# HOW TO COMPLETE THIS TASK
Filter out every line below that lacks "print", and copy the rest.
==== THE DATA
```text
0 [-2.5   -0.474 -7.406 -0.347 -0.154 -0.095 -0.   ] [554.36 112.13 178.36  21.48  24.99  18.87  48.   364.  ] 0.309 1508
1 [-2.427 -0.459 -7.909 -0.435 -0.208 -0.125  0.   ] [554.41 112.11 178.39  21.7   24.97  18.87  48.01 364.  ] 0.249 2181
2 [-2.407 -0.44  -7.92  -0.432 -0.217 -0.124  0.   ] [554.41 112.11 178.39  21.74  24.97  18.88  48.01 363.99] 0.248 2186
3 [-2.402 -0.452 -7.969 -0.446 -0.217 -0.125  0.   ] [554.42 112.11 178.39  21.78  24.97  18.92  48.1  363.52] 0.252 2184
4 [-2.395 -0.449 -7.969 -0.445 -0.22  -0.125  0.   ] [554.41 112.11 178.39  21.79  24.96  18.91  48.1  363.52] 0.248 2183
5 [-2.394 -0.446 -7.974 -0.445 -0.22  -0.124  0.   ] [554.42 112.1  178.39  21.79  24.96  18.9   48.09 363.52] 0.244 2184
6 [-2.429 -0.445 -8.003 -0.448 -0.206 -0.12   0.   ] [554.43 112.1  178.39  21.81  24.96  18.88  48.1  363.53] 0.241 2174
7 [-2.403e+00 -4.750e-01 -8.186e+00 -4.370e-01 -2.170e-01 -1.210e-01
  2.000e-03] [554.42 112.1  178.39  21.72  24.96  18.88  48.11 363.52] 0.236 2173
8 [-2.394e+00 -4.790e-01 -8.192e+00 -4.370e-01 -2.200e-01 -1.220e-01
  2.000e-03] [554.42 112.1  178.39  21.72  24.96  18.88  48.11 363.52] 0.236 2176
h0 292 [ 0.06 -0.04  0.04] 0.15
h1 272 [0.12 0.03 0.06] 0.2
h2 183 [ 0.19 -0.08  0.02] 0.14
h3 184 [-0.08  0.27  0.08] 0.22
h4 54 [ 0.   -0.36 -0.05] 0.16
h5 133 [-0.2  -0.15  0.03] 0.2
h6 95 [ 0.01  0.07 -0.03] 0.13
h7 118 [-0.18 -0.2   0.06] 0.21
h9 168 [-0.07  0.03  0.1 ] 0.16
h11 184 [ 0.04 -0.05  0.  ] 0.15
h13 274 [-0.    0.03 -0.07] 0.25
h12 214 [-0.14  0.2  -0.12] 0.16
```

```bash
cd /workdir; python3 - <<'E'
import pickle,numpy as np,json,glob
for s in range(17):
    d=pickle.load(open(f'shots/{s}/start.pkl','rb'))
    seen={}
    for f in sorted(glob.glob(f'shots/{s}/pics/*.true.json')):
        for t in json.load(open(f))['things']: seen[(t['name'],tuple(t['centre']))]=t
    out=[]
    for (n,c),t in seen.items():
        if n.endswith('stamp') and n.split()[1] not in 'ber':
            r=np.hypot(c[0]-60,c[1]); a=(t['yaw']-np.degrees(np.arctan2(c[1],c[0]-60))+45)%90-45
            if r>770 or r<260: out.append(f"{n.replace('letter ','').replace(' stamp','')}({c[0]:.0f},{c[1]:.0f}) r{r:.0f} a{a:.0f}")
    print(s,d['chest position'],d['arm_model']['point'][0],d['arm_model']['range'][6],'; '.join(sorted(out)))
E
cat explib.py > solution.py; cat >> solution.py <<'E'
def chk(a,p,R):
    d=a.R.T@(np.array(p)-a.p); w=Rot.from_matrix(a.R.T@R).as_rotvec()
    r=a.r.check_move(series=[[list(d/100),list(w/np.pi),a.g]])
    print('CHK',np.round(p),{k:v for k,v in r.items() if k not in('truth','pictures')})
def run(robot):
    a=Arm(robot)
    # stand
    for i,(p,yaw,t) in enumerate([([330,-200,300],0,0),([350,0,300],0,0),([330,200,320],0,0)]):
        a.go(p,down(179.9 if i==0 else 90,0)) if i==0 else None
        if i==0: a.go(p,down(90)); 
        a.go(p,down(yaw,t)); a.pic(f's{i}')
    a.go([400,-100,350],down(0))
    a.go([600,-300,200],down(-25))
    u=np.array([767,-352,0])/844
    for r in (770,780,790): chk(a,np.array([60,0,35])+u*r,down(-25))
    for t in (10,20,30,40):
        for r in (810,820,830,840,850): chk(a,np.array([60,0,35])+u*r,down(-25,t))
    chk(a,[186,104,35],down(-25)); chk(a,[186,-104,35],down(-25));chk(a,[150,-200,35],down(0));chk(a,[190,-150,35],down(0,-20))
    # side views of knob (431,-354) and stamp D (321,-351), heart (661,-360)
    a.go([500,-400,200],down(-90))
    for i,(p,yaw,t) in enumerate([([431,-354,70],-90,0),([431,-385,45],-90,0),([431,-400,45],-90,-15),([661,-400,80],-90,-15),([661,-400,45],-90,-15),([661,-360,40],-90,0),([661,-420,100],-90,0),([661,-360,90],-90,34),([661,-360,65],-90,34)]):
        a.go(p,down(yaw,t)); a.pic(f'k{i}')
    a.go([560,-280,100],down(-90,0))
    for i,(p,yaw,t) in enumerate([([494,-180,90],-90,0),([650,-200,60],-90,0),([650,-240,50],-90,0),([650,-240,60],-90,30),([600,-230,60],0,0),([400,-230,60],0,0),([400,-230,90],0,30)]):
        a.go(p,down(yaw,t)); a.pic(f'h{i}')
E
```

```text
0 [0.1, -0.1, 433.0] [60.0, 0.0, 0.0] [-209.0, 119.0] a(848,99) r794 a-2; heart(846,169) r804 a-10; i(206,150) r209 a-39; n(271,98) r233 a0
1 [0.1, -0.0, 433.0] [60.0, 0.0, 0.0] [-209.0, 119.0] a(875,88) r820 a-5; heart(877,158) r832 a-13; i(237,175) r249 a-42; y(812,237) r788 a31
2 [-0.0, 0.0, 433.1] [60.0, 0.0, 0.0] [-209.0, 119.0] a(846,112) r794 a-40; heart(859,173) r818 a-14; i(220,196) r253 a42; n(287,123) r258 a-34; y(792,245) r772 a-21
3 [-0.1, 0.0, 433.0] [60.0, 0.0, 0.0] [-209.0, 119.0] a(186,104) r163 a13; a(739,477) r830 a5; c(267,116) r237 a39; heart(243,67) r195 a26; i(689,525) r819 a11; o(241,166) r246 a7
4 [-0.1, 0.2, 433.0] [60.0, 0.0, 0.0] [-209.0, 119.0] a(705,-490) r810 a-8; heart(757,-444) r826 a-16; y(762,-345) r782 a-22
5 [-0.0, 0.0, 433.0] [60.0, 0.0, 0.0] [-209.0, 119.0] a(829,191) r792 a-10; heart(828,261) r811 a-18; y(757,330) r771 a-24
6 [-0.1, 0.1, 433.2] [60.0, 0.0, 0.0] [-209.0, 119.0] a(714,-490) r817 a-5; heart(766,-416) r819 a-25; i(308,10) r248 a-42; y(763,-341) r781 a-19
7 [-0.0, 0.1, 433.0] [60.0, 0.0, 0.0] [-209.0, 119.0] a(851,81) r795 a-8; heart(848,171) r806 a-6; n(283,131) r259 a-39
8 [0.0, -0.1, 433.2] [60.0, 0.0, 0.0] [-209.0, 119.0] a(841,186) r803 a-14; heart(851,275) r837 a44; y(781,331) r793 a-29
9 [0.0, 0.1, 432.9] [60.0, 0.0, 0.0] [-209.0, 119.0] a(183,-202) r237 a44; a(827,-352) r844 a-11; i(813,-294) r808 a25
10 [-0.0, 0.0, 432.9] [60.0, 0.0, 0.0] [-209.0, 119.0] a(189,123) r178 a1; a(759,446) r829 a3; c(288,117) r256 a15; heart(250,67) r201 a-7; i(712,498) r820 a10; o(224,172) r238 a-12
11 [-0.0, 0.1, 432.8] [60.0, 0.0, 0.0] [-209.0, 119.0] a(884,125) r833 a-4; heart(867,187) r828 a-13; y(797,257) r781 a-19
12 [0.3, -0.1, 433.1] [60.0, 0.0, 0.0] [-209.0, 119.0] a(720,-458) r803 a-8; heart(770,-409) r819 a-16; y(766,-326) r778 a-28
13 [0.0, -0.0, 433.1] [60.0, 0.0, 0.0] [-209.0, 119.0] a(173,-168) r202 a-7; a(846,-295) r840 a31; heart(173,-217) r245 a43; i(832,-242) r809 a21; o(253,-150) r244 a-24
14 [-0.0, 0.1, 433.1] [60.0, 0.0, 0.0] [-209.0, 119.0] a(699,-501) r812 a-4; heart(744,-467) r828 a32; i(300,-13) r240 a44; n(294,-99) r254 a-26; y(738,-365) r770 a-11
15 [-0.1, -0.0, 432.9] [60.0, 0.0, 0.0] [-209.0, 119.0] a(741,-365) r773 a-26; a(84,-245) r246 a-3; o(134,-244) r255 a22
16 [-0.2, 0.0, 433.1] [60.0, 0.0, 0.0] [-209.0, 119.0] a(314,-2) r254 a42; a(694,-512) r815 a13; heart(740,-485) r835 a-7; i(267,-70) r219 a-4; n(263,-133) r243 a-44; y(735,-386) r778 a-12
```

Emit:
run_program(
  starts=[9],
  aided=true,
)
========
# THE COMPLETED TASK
    print(s,d['chest position'],d['arm_model']['point'][0],d['arm_model']['range'][6],'; '.join(sorted(out)))
    print('CHK',np.round(p),{k:v for k,v in r.items() if k not in('truth','pictures')})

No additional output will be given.